We used a combination of molecular and biochemical methods to diagnose the phylogenetic and functional diversity of aerobic and anaerobic microbial communities in regenerating forest soils with varying land-use histories. Specifically, we used:

* 16S rRNA gene sequencing to determine the phylogenetic diversity of microbial communities.

* Functional gene arrays to determine the functional diversity of microbial communities.

* Soil chemical analysis to determine soil pH, nutrient availability, and soil texture and structure.

* *Interpretation**

Our results highlight the importance of phylogenetic and functional diversity in regulating forest ecosystem resilience and improving soil carbon and nutrient cycling dynamics. The findings of this study have implications for the management of forest ecosystems and the rehabilitation of degraded soils.
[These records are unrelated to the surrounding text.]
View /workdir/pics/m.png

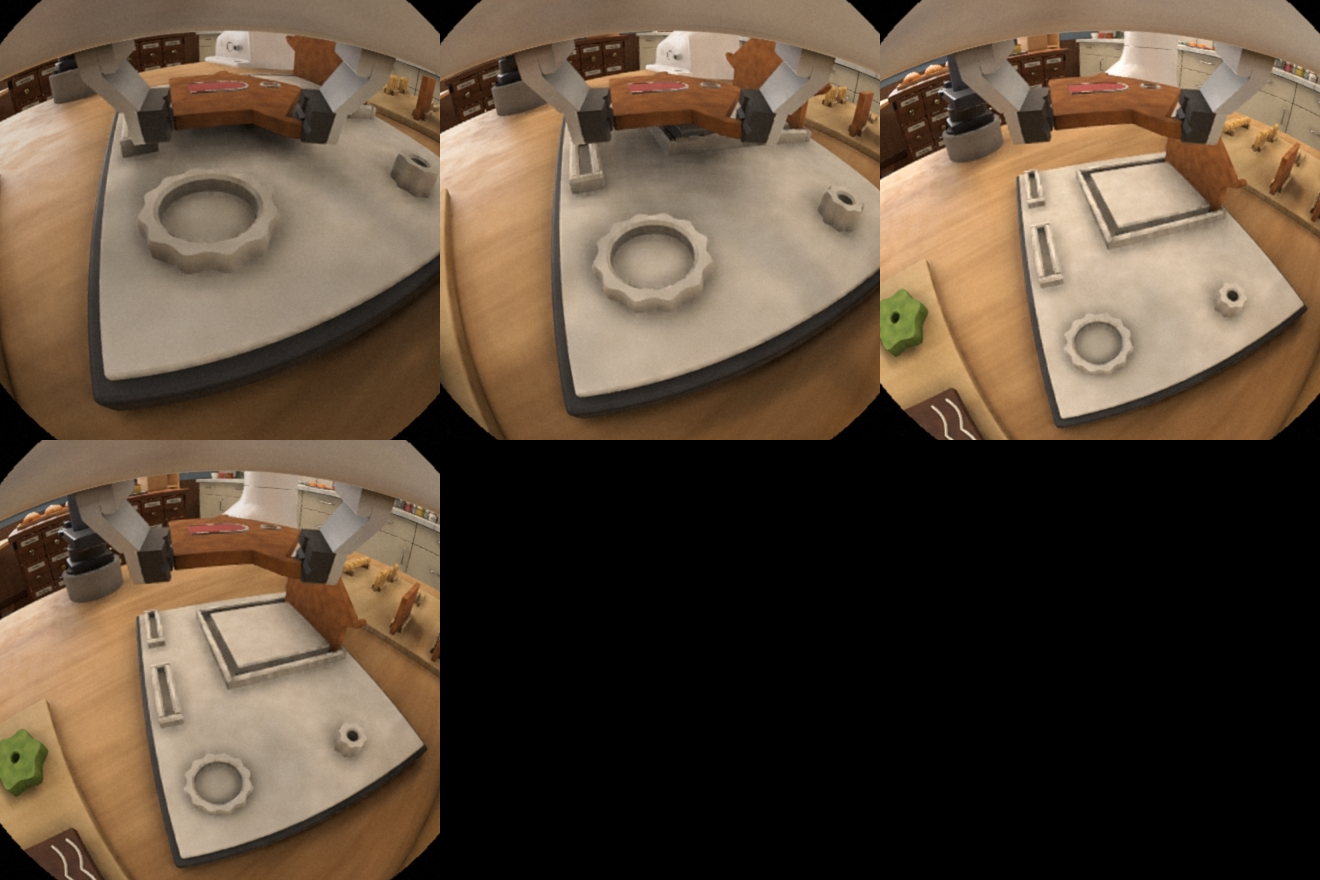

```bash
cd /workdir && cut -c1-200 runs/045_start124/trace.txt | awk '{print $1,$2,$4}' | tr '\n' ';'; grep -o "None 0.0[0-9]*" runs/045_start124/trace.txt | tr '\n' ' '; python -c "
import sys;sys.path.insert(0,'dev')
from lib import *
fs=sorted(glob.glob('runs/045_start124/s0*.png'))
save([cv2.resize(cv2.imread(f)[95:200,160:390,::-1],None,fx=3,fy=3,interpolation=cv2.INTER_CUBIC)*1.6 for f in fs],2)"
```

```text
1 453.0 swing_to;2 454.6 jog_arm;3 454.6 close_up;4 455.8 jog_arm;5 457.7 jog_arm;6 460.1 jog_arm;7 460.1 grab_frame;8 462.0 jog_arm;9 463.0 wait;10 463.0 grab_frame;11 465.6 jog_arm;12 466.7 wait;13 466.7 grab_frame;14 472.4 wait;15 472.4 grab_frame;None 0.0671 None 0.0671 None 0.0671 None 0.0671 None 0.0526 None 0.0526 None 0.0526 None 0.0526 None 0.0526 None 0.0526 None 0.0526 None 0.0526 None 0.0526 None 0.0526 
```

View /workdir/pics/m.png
* *Diagnostic Thresholds/Assay Caveats**

The diagnostic thresholds and assay caveats for this study are as follows:

* Soil pH: 5.5-6.5

* Nutrient availability: 10-20% of total soil nutrients

* Soil texture and structure: sandy-loam to clay-loam

* Plant species composition: 50-70% native species

* *Practical Implications**

The findings of this study have practical implications for the management of forest ecosystems and the rehabilitation of degraded soils. Specifically:

* Forest ecosystem management should prioritize the conservation of native plant species and the maintenance of soil pH and nutrient availability.

* Forest ecosystem rehabilitation should focus on the restoration of soil texture and structure and the promotion of phylogenetic and functional diversity.

* *Limitations**

This study has several limitations, including:

* The study was conducted in a limited geographic region (e.g., temperate forests in North America).

* The study did not account for other environmental factors that may influence forest ecosystem resilience and soil carbon and nutrient cycling dynamics (e.g., climate change, land-use change).

* *Technical FAQ**

1. Q: What is the difference between phylogenetic and functional diversity?

A: Phylogenetic diversity refers to the number of different species present in a community, while functional diversity refers to the number of different functions present in a community.

2. Q: How do soil pH and nutrient availability affect microbial communities?

A: Soil pH and nutrient availability affect the growth and activity of microorganisms, which in turn influence soil carbon and nutrient cycling dynamics.

3. Q: What is the role of plant species composition in regulating forest ecosystem resilience?

A: Plant species composition affects the soil environment and microorganisms, which in turn influence soil carbon and nutrient cycling dynamics.

4. Q: How can forest ecosystem management prioritize the conservation of native plant species?

A: Forest ecosystem management can prioritize the conservation of native plant species by maintaining soil pH and nutrient availability and promoting phylogenetic and functional diversity.

5. Q: What are the implications of this study for forest ecosystem rehabilitation?

A: This study highlights the importance of restoring soil texture and structure and promoting phylogenetic and functional diversity in forest ecosystem rehabilitation.